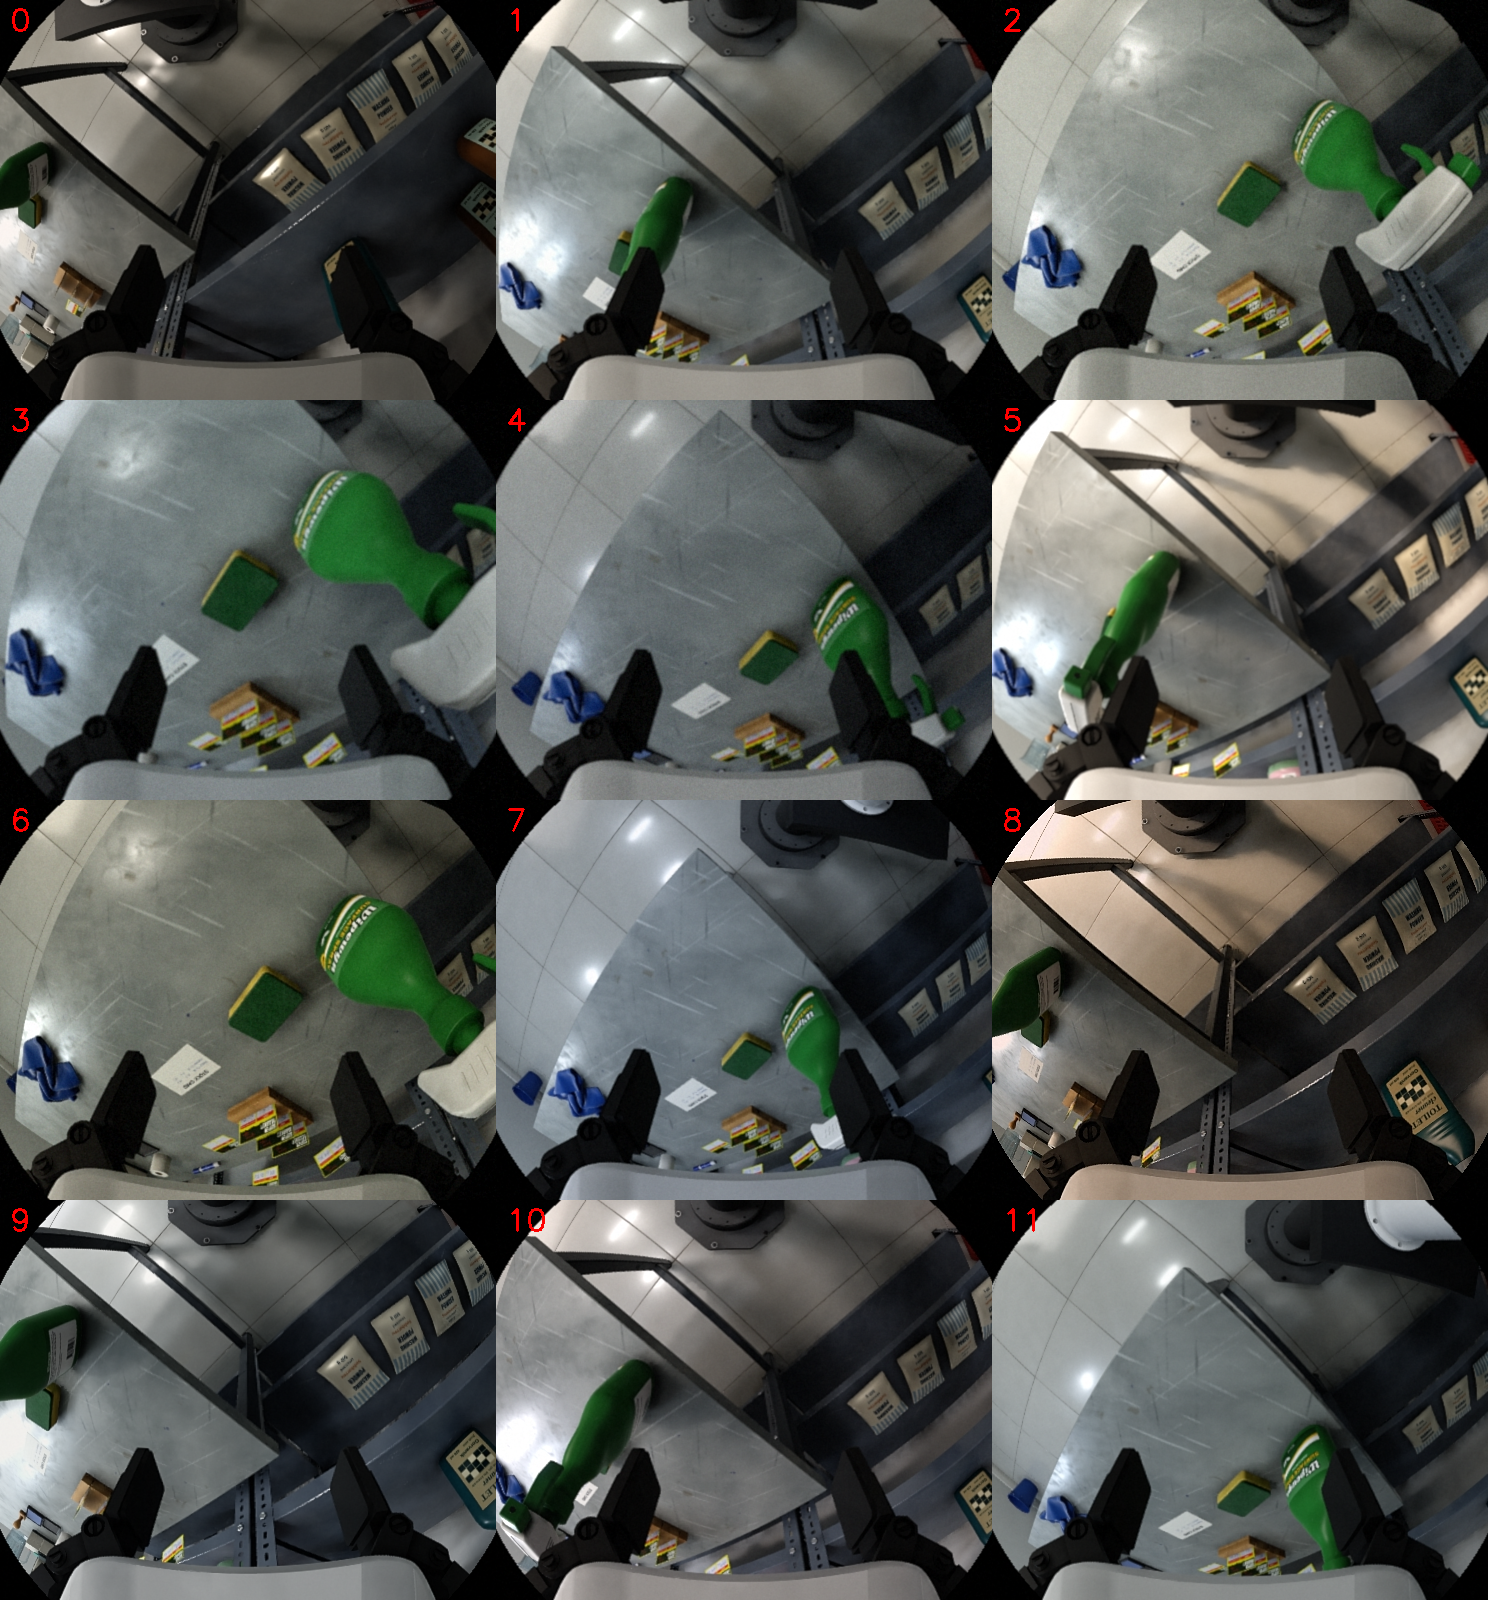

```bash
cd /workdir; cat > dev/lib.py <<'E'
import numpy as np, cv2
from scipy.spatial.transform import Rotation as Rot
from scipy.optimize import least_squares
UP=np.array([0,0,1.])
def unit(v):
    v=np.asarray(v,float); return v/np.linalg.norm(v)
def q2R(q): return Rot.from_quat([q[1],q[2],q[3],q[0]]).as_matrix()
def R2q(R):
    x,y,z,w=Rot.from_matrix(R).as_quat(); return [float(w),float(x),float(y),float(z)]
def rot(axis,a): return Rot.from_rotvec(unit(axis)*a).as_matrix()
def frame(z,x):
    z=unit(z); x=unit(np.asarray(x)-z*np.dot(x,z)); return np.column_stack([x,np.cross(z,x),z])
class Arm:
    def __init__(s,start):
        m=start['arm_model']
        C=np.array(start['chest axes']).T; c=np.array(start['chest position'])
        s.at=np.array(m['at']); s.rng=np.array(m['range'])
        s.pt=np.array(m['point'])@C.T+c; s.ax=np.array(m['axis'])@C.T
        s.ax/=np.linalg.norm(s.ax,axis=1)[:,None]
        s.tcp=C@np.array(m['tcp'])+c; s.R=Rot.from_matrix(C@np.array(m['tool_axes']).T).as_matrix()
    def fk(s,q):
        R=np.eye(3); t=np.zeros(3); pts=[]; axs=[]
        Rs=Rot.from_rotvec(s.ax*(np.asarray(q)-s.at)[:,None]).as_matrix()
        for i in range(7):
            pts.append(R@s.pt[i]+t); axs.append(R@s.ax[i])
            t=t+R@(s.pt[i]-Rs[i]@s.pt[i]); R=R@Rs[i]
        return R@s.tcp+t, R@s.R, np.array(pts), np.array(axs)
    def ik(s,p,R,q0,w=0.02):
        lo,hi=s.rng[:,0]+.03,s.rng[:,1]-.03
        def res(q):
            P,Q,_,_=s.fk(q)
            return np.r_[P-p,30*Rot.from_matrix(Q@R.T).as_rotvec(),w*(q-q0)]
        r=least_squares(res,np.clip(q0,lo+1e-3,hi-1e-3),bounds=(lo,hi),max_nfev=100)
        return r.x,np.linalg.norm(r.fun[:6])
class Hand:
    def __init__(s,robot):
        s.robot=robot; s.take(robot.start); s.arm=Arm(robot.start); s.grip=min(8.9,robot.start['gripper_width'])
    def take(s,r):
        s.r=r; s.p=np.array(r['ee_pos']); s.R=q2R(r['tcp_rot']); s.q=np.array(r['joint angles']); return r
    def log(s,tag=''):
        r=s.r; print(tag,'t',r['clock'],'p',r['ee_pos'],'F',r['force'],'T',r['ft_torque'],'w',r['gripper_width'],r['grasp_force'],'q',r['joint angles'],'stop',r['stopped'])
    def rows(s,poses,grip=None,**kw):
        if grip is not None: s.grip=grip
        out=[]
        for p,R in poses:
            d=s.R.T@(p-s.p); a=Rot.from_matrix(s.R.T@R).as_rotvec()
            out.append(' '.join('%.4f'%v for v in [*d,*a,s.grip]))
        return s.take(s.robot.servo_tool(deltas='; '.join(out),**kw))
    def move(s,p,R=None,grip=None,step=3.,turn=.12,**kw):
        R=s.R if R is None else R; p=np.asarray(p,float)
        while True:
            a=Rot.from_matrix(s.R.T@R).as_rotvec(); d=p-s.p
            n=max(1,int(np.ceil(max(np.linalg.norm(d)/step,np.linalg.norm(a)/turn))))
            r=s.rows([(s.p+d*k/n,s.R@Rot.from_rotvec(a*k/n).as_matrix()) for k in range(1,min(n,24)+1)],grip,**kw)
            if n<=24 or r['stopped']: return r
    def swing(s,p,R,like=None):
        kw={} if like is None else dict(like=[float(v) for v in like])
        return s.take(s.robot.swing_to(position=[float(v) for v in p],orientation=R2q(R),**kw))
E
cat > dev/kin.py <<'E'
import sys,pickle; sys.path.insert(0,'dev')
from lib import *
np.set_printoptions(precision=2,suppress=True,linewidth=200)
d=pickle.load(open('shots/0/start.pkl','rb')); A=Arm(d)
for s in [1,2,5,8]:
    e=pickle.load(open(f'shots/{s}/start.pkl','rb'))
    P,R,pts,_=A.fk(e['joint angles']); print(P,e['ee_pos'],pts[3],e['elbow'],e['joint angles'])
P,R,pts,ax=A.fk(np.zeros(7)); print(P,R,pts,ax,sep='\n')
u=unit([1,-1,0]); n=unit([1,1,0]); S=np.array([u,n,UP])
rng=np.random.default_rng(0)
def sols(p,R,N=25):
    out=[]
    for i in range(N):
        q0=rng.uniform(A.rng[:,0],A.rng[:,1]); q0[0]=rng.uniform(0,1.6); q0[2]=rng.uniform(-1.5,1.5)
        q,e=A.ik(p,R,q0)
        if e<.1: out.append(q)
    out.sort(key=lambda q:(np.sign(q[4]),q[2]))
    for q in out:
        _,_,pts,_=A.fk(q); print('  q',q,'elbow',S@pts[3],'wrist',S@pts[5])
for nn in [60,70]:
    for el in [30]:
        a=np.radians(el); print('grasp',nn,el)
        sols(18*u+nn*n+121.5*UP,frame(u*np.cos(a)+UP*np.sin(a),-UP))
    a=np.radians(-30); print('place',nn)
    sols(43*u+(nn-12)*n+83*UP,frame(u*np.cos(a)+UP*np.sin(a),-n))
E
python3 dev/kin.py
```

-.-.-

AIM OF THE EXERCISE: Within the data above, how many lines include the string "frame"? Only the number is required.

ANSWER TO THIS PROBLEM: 3